Жаргал ударил по струнам и запел песню про цветок, растущий в горной долине. Содгэрэл сидела, натянув на колени подол платья. Во взгляде, который она бросила сначала на меня, а потом на Жаргала, было отчаяние. Она чуть заметно побледнела и уставилась в землю. Наверно, взглянув на меня, она поделилась со мной душевной болью, ведь я тоже была женщина. Но я не могла одобрить ее поведения. Неужели она настолько глупа, что готова купаться в счастье, не принадлежащем ей? Меня бил нервный озноб.
Прежняя беспечность Жаргала заметно поубавилась, но он старался этого не показывать. Правда, шутить стал более осторожно, а из песен исчезла бесшабашная удаль. Пала роса, одежда у всех быстро отсырела. Пора было расходиться по домам.
Войдя в дом, Цэнгэл задвинул засов, как–то настороженно подошел ко мне, недобро посмотрел и сердито спросил:
— Видала, что такое непорядочность?
Я в испуге отпрянула от него. Я не играла судьбой своего мужа, не унижала и не позорила его. Пусть не смогла я подарить ему ребенка, но была хорошей женой, верно охраняла его покой. Чем дольше я на него смотрела, тем больше он мне в этот вечер нравился. И я радовалась, что жизнь моя возле мужа была спокойной, безгрешной, что я находила в нем опору.
За стеной раздался громкий смех Содгэрэл. Это она внесла сумбур в привычный жизненный порядок, заставила нас думать о том, что не приходило нам в голову раньше.
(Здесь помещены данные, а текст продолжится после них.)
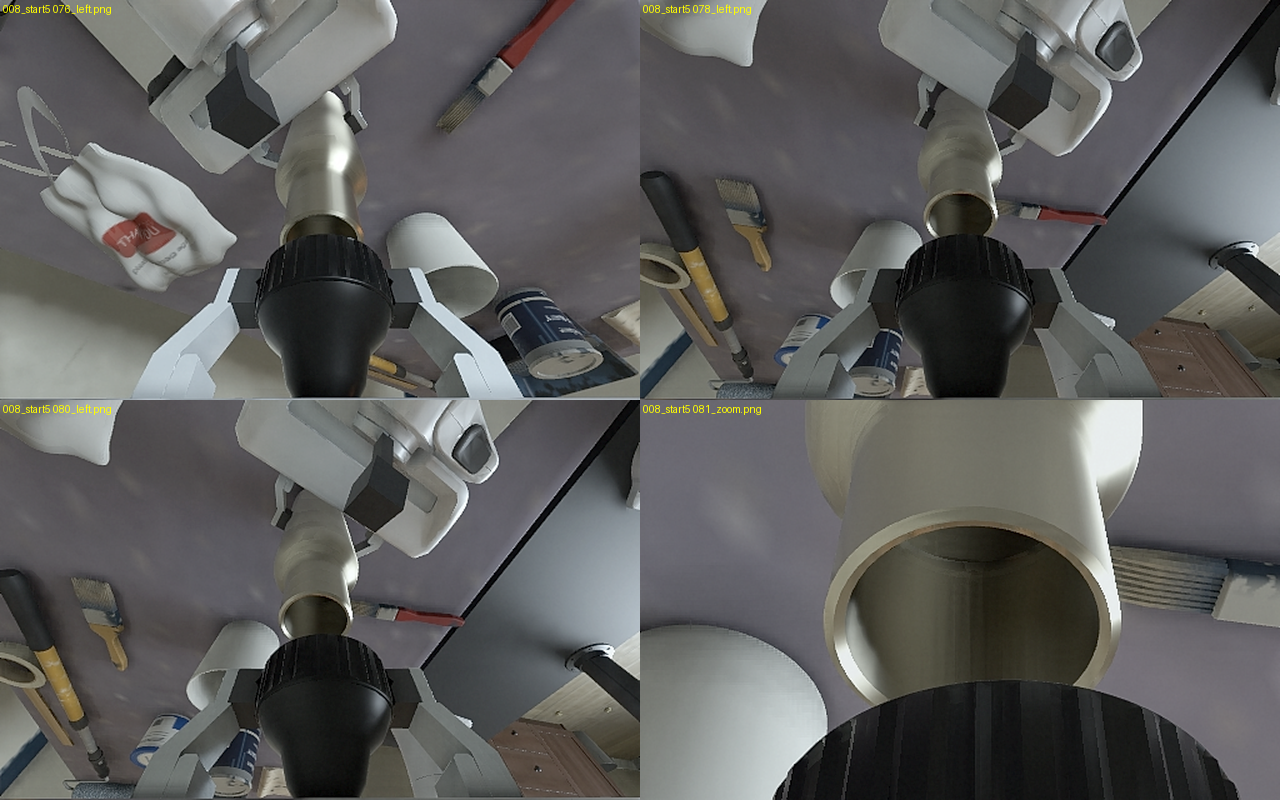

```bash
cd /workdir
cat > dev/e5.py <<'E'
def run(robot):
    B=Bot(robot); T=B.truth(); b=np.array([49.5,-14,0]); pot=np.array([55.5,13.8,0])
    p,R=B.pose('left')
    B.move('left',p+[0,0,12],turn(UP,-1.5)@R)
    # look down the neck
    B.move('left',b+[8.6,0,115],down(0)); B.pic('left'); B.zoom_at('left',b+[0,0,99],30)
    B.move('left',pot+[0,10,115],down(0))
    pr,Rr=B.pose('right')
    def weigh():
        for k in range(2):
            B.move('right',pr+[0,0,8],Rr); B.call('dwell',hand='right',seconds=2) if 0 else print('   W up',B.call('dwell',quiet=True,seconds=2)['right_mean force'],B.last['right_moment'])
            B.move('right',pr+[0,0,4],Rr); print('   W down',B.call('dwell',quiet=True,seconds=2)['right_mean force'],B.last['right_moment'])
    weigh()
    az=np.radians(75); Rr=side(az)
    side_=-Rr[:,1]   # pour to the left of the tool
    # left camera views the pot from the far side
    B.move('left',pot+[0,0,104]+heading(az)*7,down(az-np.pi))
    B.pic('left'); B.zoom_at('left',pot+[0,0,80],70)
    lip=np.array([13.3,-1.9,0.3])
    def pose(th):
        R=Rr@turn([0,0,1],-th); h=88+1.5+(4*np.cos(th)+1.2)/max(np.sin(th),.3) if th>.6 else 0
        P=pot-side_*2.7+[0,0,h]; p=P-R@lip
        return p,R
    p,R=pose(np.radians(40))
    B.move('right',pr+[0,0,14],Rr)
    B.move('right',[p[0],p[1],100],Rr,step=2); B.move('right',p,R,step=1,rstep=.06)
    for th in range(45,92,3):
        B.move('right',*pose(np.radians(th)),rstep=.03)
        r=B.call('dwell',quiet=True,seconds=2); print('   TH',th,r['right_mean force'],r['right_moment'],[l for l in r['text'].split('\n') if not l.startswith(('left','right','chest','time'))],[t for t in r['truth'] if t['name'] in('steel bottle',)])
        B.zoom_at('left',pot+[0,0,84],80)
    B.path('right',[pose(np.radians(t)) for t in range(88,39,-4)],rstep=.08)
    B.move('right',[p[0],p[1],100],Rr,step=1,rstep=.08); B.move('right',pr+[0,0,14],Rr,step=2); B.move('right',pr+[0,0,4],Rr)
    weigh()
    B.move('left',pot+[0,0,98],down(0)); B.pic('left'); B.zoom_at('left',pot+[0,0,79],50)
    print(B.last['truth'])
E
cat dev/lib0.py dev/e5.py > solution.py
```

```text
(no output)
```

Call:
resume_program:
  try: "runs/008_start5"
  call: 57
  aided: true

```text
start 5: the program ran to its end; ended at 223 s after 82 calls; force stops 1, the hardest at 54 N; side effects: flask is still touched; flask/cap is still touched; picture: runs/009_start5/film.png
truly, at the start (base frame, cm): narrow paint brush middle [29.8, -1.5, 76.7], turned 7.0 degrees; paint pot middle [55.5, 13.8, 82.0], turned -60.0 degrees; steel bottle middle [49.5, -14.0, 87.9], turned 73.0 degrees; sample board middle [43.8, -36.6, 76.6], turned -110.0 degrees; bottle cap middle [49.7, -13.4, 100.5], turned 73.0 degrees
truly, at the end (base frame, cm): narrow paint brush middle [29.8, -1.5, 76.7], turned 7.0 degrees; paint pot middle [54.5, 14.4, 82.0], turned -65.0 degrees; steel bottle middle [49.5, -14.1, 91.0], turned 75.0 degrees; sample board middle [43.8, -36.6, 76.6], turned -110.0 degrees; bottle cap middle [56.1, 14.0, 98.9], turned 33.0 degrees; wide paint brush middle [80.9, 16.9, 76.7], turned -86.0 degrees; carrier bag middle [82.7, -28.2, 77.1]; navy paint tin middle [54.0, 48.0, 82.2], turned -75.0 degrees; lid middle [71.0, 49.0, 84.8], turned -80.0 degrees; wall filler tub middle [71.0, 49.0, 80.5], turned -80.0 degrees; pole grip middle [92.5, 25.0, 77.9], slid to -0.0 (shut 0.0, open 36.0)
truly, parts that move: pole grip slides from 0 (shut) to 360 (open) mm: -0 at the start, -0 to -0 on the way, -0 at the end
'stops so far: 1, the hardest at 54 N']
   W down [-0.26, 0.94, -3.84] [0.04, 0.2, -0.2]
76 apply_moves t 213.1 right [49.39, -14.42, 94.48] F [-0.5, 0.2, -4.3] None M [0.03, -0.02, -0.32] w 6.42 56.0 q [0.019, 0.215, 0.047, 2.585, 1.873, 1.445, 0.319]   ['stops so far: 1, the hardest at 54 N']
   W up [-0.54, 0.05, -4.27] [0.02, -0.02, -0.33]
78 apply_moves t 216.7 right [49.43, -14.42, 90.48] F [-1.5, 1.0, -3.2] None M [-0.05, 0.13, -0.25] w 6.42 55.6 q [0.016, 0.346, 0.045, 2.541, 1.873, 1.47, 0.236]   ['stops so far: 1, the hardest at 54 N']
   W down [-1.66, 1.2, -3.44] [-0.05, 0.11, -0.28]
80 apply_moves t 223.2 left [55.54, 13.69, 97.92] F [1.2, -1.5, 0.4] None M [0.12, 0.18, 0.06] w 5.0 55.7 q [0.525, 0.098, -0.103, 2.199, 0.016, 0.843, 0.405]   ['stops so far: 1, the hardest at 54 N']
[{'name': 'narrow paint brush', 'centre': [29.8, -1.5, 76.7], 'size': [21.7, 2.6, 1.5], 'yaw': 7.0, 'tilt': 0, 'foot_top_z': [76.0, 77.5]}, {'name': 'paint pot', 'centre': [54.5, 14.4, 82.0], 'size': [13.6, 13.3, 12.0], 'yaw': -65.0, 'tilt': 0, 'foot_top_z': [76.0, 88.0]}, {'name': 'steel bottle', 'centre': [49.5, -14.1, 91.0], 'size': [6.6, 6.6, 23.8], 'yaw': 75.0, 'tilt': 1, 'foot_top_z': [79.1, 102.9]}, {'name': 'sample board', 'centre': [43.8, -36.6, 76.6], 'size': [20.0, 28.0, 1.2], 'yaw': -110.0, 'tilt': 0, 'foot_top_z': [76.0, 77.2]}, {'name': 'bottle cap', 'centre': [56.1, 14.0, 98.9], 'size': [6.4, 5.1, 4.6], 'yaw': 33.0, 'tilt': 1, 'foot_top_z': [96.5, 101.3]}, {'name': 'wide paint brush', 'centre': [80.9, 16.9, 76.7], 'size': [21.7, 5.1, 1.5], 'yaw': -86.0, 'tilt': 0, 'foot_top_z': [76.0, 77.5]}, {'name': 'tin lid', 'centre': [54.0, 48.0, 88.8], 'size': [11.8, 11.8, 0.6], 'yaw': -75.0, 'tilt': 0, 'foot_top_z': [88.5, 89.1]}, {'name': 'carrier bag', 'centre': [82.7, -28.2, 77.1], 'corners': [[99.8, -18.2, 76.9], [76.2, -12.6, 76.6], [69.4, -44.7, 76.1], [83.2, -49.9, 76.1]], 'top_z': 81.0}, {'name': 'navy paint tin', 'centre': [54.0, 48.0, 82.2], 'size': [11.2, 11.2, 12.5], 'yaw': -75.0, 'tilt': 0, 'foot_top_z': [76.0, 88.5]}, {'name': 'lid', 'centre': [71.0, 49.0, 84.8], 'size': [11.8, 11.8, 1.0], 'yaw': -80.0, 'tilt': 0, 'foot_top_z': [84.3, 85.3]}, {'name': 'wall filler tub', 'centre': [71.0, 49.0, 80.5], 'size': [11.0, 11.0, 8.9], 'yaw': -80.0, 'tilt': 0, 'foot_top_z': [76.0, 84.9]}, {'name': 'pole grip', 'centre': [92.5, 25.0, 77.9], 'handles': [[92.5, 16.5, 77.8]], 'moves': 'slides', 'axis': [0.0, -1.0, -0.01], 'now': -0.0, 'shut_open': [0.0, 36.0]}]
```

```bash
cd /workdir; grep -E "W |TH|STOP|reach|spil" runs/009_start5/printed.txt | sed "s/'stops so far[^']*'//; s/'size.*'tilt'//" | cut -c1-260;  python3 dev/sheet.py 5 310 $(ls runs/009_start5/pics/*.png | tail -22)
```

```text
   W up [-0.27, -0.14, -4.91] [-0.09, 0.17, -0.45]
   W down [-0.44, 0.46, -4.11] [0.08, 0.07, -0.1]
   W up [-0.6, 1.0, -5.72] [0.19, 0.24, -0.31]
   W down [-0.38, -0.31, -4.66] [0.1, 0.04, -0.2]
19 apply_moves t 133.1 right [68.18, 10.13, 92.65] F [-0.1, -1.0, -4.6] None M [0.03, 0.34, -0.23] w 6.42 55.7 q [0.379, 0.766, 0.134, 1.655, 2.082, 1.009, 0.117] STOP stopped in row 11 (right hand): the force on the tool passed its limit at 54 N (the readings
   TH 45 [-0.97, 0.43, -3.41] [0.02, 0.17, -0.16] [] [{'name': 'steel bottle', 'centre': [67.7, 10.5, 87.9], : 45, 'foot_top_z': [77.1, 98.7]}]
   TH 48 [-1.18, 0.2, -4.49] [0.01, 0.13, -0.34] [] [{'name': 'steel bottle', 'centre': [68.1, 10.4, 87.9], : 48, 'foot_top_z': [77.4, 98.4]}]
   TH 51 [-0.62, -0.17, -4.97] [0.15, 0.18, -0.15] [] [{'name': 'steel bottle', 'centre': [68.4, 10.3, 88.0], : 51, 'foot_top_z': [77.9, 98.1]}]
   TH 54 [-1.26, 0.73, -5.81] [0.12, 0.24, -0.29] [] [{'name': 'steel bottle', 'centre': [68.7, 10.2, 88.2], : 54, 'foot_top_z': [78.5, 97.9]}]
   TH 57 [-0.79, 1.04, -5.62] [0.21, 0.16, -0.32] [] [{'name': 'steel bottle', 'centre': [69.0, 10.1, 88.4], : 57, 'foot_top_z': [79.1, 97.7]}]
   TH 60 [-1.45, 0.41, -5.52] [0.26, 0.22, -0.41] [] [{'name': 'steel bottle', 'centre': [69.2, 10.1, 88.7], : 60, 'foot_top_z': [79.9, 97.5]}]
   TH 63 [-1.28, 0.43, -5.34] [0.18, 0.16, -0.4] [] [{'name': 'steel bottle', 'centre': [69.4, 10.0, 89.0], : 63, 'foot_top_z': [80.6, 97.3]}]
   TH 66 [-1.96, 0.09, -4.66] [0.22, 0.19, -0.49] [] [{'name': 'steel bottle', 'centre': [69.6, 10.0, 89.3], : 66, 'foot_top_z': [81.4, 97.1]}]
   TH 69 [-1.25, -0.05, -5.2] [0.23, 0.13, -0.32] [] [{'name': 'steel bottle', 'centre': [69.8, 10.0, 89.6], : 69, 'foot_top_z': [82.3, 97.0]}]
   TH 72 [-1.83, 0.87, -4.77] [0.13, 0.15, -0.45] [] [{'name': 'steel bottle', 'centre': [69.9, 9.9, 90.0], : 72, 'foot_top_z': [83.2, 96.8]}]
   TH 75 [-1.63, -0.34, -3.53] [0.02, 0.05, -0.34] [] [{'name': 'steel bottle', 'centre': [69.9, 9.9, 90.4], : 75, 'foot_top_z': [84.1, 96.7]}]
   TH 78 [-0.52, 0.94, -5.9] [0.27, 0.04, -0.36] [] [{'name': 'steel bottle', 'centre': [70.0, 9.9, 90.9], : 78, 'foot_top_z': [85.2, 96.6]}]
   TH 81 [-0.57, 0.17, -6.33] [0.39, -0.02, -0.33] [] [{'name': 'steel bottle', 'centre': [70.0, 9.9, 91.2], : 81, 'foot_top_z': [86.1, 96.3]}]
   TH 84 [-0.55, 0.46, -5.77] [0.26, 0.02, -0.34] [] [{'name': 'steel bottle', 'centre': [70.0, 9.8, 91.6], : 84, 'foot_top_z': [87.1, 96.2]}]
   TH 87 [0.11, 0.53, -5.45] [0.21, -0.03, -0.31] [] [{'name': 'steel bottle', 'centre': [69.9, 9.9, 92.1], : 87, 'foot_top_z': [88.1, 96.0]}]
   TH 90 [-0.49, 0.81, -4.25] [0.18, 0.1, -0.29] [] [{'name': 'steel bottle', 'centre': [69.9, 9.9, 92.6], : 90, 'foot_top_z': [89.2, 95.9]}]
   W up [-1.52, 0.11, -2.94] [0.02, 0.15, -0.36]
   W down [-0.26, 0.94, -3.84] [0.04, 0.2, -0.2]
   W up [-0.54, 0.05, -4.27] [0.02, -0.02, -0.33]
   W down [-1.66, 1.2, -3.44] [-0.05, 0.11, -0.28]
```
Цэнгэл, мрачный, стоял посреди комнаты, сурово сдвинув брови, и смотрел на меня. Он казался огромным. У него был красивый лоб, широкий, обрамленный черными, как вороново крыло, волосами. В эту минуту я до боли в сердце сожалела, что не возникло между нами взаимопонимания, что не сумела я привлечь его к себе, что заставляла посреди ночи колоть дрова, что замышляла ссору с ним в надежде получить от него ласку после укоров и оскорблений, словом, хотела нарушить покой и мир в семье, но он на это не пошел.
Я бросилась к Цэнгэлу и прижалась к нему. Щеки у меня горели, внутри будто ветер бушевал. А Цэнгэла, как видно, злоба одолевала да обида.
— Брось кривляться! Все вы одним миром мазаны. — крикнул он мне чуть не в самое ухо.
От этого свирепого окрика. зазвенела посуда, а я, обессилев, сползла к ногам мужа. Я почувствовала толчок в грудь и только тут поняла, что обнимаю колени Цэнгэла.
— Цэнгэл! Неужели ты не доверяешь мне? Ведь я Алимаа… твоя Алимаа…
Что–то сдавило мне горло, в глазах потемнело, в голове помутилось. Цэнгэл отстранился немного и что–то буркнул. Я сидела на полу, прислонившись к ногам мужа, и смотрела на его лицо, серое, как осина осенью. На скулах Цэнгэла ходили желваки. Я поняла, что в душе его бушует черная буря.